Under aircraft fire, with the helmsman killed, captain Mitsatsos navigated the boat with one arm. The second officer and the nurse were with him but subsequently were killed from aircraft fire. Mitsatsos grounded Phaethon on the beach ordering evacuation. Subsequently, the Turks bombed the boat with napalm and destroyed it, also killing other people nearby. From a total of 23 crew on board, six were killed during the attack and an additional six crew members were wounded. The two commissioned officers, and four sailors, one of whom was the ship nurse, died. The only Cypriot member of the crew was among those killed and was the seventh casualty.

==Aftermath==
Dimitrios Mitsatsos, the commanding officer, was ordered not to reveal any details of the mission. Upon returning to Greece, the Greek authorities, to avoid publicity and inquiries from the press which could possibly reveal the covert operation, sent him to a hospital which was not fully operational and lacked the facilities to provide him with the necessary care to treat his wounded arm which was finally amputated due to gangrene.
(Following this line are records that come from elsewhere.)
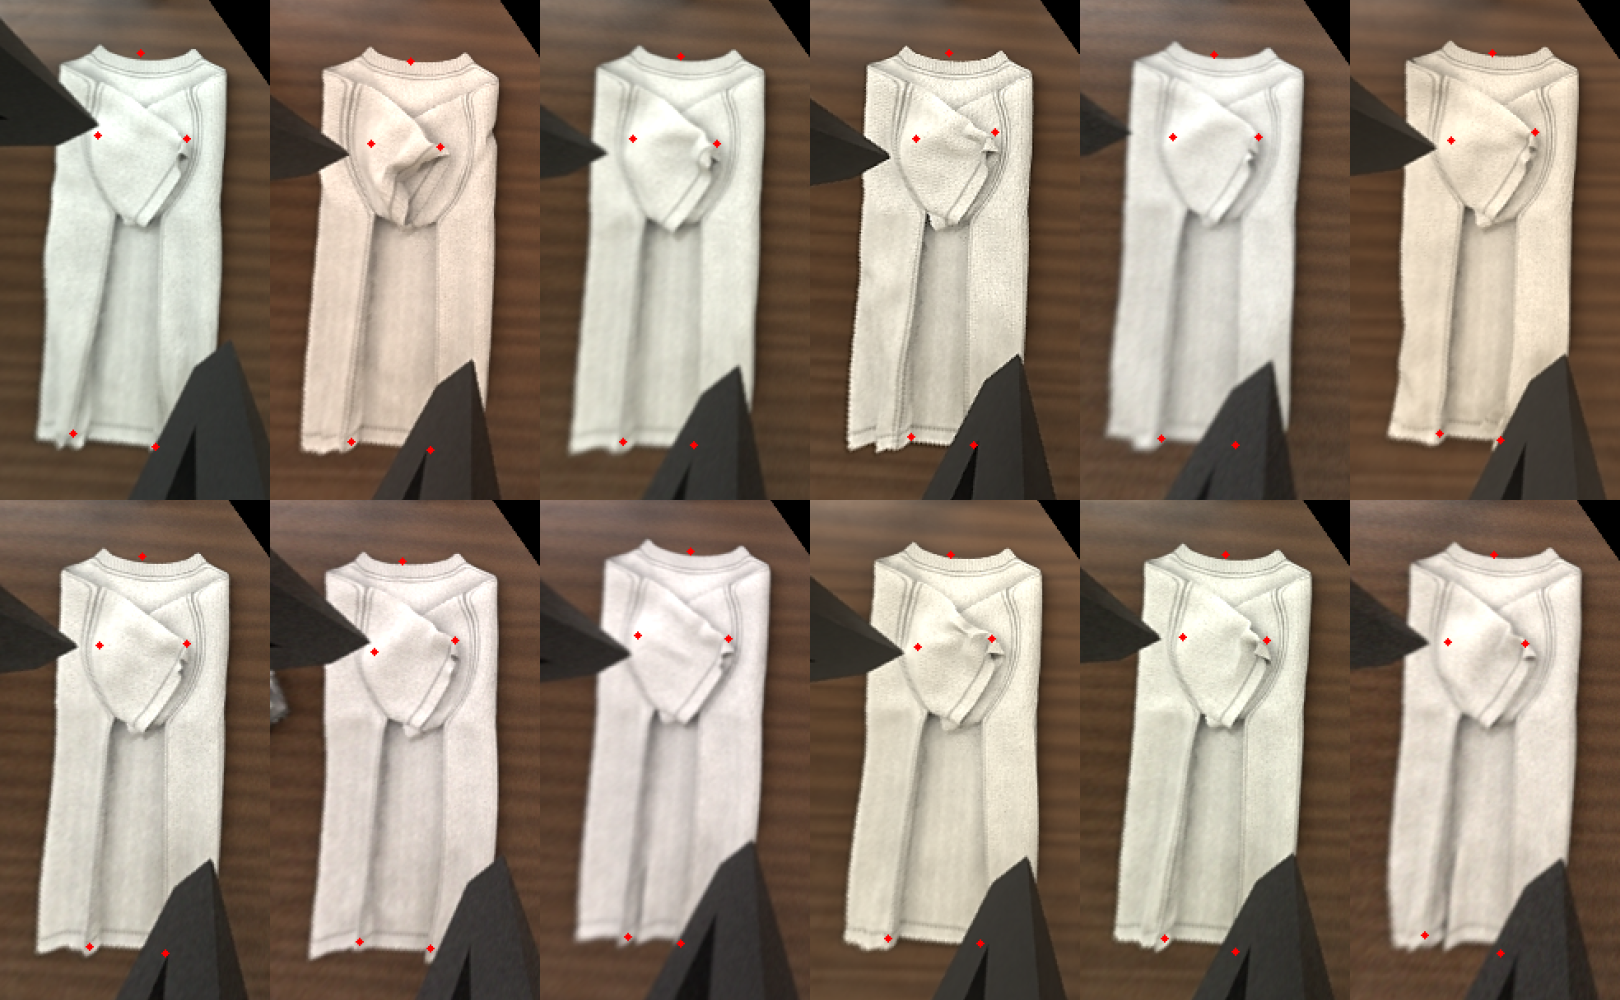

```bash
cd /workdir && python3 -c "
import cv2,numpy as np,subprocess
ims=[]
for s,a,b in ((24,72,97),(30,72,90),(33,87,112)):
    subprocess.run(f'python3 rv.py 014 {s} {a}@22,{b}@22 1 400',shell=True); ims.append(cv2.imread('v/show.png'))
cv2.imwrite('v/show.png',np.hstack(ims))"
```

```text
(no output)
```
The boat commander was also not allowed to resume his career in the Greek Navy due to his missing arm which was deemed a factor that could possibly raise enquiries regarding the mission which caused the trauma. The order by the Navy to the captain against revealing any details of the operation was lifted by ministerial decision published in January 2016. On 30 May 2017, the remains of Eleftherios Anthis, crew member of Phaethon who lost his life when the patrol boat was sunk, were buried with military honours in the suburb of Garitsa, in Corfu. His remains, along with the remains of another 16 sailors serving on the Phaethon, were returned to Greece by the military casualties excavation service of Cyprus.

==Recognition==
On 8 August 2007, the first liturgy in memory of the six Greek sailors killed in the battle took place at the cemetery of Saints Constantine and Eleni in Nicosia, where the fallen Greek sailors are buried. The seventh member of the crew that was killed, who was a Cypriot, is buried at the cemetery of Morphou. On 19 January 2016, in a ceremony at the hall "Cyprus House" of the embassy of Cyprus in Athens, Greek defence minister Panos Kammenos awarded commander Dimitrios Mitsatsos the Star of Value and Honour of Greece telling him "We thank you for what you offered to the fatherland and we principally thank you for the things you have endured to the present day". The ceremony was described as restitution for a "historical injustice" toward the crew of 22 men of the boat. In the same ceremony, Cypriot defence minister Christophoros Fokaidis also paid tribute to the families of the dead and the commander of the boat.